Amour-en-cage, Mai 2020
Hélène Halatcheff


Amour-en-cage, May, 2020

While walking in Pigalle, I stopped in front of this fine hotel door “sewn together” by a large chain. This vision concentrated all that I was feeling at that moment: the stopping of possibilities, journeys, encounters, exchanges. On the door, Madame and Monsieur have to content themselves with a chaste look, while above them, carefree children dance.
Bienvenue en 2020 !, Mai 2020
Bluenn Layolle


Bienvenue en 2020 !, May, 2020

I chose this photograph, taken very spontaneously in a supermarket during lockdown because for me it embodies the absurdity of the messages we now receive every day. I am convinced that such a phrase
(“Please keep your distances”) has a real impact on our psychology, despite the polite phrasing.
Ici, un paradis, Mai 2020
Jennifer Orhelys

Jennifer ORHELYS

Ici, un paradis, May, 2020

During lockdown, I was in the country.

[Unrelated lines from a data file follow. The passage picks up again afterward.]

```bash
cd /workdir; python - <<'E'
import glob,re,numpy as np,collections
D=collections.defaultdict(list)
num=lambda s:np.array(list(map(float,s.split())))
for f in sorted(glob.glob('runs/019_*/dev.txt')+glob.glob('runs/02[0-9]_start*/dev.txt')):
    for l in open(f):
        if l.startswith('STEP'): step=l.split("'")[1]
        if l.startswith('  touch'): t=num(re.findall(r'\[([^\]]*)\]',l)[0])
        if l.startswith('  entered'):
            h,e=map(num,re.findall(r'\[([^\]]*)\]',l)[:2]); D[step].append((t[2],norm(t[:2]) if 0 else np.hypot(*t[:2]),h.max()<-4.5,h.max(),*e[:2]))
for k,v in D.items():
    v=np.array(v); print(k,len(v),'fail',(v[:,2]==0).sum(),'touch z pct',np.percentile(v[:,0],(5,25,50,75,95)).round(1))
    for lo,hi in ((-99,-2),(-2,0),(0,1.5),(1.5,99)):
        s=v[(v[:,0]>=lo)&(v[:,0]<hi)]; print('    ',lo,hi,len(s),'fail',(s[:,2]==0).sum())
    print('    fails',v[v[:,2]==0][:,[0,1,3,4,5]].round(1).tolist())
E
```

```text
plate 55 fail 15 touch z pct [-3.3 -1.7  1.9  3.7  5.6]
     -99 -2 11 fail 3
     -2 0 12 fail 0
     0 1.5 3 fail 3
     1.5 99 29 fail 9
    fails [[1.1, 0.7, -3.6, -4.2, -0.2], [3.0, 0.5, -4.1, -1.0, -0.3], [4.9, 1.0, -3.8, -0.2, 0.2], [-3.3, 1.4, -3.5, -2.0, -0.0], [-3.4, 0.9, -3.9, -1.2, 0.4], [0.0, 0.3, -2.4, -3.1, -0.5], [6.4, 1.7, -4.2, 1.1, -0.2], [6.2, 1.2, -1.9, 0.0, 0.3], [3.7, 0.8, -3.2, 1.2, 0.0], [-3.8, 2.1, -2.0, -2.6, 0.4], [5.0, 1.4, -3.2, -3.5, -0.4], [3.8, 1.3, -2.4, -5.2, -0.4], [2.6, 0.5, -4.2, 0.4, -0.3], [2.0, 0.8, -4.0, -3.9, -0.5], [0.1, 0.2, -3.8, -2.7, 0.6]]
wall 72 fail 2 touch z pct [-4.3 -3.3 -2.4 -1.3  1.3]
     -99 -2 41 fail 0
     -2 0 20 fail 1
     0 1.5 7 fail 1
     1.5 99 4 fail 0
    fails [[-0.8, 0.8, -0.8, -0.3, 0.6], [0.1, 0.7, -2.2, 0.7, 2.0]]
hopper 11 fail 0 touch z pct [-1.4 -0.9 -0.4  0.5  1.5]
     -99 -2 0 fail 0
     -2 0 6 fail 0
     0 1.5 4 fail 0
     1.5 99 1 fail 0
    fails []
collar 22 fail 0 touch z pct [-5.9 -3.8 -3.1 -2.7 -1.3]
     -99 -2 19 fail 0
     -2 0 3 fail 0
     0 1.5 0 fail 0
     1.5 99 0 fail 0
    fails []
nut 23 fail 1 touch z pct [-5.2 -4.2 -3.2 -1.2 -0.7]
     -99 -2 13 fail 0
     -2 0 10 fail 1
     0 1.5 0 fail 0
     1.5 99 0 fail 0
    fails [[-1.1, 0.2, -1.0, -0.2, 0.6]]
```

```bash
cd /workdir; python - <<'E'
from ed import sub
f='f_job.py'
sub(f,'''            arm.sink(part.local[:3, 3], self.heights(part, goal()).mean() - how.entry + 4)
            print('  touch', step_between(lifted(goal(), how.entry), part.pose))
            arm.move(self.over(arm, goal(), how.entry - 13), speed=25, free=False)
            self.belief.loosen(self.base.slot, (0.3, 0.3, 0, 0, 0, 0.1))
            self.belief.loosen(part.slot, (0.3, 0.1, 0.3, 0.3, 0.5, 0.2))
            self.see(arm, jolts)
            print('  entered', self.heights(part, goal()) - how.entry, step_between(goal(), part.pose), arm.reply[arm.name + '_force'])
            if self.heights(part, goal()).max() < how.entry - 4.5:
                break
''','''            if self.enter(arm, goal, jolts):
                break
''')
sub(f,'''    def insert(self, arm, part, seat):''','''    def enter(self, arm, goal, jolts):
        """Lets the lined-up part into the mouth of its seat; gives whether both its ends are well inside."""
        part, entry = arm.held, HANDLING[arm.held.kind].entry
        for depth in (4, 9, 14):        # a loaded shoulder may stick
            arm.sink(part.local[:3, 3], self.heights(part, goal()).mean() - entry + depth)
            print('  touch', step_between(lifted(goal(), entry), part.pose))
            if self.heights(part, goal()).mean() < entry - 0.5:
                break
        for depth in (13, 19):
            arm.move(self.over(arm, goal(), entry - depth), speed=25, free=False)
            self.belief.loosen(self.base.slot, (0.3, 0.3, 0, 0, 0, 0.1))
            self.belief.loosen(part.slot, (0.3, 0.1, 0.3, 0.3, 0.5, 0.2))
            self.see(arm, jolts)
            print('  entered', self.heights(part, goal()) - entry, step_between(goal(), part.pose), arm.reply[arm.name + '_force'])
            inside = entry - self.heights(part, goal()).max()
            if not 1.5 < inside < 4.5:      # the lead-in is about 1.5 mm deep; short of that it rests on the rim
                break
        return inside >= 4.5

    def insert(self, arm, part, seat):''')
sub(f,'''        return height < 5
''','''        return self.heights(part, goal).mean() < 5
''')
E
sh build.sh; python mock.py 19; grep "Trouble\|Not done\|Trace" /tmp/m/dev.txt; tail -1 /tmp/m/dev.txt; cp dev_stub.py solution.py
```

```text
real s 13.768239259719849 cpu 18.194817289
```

To support my nearest and dearest who did not have the opportunity to have nature, I sent them my images as a form of resistance, or even resilience.
Day-0, 2020
Estelle Magnin, photo : Justine Arnal

Estelle MAGNIN

Day-0, 2020

This photograph was taken from my studio in Paris during the lockdown in 2020. It is part of a series, Home Theatre, begun in 2018. This project traces my implication in the outside and inside world. It is about the strength of the union of real life and dreams, and of the fine line between the two. Quarantine noticeably shrunk it.
Le Louvre désert, Mai 2020
Fevronia Novac, photo : Marie Le Fol-Novac

Fevronia NOVAC

Le Louvre désert, May, 2020

This photo of the deserted Louvre must have been taken by many people, like me, who strolled to the Louvre, at the end of lockdown. While, during this distressing period, we experienced time like long Sundays, the Louvre courtyard must have experienced its lockdown like Tuesdays. At the same time, millions of people visited the museum online.